To say that I myself have lived my life obsessed with death is an understatement. My own mother died at the age of thirty six. I lost the young man, who in my eyes epitomized perfection, in an unpopular war when he was only twenty four. A dear friend of mine was fatally shot during an altercation with another student, just one week before his college graduation.

Death is cruel at any age, but when it touches the young, it shakes us to the core. We question its fairness and its purpose.

Because of my profession, I have fought fiercely to save the life of some only to see them die anyway. All these deaths have weighed in heavily on my mind and soul. They have propelled me to find answers of the whys, and the whens, and the hows.

As a matter of fact just recently, I attended one of my patients’ funeral. I fought hard for more than a year to restore her to health, but at the end I watched my dear friend Judy lose her battle against the formidable enemy she faced so valiantly for so long.

But is it death truly an enemy or just a rite of passage?

In my opinion, none of us will escape it.

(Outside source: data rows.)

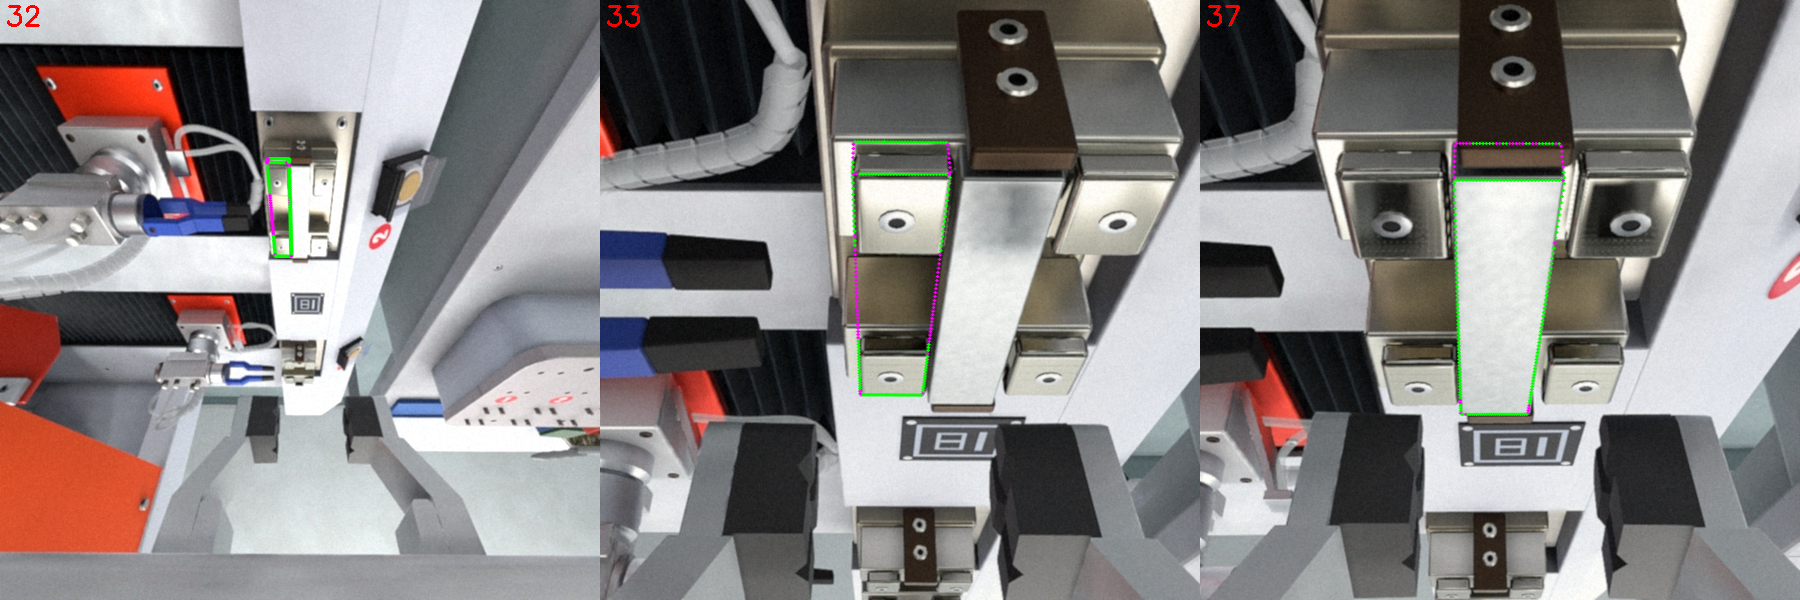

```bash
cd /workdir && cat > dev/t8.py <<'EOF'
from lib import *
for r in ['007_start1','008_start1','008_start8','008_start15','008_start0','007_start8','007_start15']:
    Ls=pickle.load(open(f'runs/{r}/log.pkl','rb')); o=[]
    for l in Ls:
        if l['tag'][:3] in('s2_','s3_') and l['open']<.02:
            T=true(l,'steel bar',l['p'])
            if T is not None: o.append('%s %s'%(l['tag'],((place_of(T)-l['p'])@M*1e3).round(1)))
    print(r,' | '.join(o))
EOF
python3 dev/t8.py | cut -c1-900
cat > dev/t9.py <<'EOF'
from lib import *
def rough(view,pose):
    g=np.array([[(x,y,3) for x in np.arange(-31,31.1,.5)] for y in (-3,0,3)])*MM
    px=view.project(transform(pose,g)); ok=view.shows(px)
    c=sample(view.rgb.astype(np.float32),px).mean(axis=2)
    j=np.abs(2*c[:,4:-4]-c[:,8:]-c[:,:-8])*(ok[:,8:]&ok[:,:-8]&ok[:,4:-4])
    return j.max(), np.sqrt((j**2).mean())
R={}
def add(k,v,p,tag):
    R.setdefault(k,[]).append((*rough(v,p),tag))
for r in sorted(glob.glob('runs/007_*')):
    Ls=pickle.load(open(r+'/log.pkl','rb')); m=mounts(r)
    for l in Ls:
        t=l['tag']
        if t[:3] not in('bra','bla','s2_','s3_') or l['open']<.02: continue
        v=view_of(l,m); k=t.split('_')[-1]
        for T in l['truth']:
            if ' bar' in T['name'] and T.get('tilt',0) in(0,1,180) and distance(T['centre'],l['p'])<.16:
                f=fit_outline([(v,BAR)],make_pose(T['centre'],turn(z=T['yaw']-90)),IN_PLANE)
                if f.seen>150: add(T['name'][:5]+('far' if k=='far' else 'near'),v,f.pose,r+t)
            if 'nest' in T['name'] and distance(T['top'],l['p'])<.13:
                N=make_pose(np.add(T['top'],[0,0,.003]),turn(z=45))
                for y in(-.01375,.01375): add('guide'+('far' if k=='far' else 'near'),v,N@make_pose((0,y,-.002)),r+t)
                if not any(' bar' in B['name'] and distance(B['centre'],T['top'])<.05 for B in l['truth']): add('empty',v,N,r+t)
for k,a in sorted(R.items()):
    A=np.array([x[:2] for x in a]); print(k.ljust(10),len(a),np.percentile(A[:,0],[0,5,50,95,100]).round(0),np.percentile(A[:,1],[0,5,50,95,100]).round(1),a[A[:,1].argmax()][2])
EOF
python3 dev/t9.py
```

No one will go before his or her time, regardless of how soon or late it comes. Not one of those living today, including those with dire diagnoses, know when and how we will go. Doctors who dare tell their patients a set date are only feigning to have control of an outcome no one has. I have seen patients unable to eat or drink anymore remain alive for weeks, and others fairly stable the night before not be there when my shift started the following morning.

So do we walk through life dreading leaving it? Do we give up experiencing and experimenting and loving and living because death is, and will ultimately be our final destination?

We will all die someday. Maybe not tomorrow but sometime in the future. For each of us it will be different. Maybe it will be a painful protracted death, or a quick one. Maybe it will be during a natural disaster, a freak accident, or after peacefully falling asleep. Perhaps we will go surrounded by those we love most and having had time to say our goodbyes, or not.

However and whenever we go, the question young doctor Kalanithi asked before he himself died is valid, “What makes a virtuous and meaningful life?”

I think it is when we live today with purpose and intent regardless of whether or not the end is near. I believe it is when we face our fears and go for the goal giving the best we have to give. I suppose it will bring more meaning to laugh at all the jokes, smell all the flowers, smile at everyone we encounter, and offer a helping hand to whoever we can day in and day out. Love is the virtue that will makes mourn when we lose a loved one, but it is also the anchor which will stop us from drowning in despair.

After all, each one of us is the recipient of a love so pure, so powerful, so eternal, so divine, that having tasted death on a Friday made Him rise on a Sunday for our benefit. As a wise man said before, “We will all have our Fridays. But I testify to you in the name of the One who conquered death-Sunday will come. In the darkness of our sorrow, Sunday will come.” Joseph B. Whirthlin.

So before that Friday comes, let us all live as if Sunday is already here!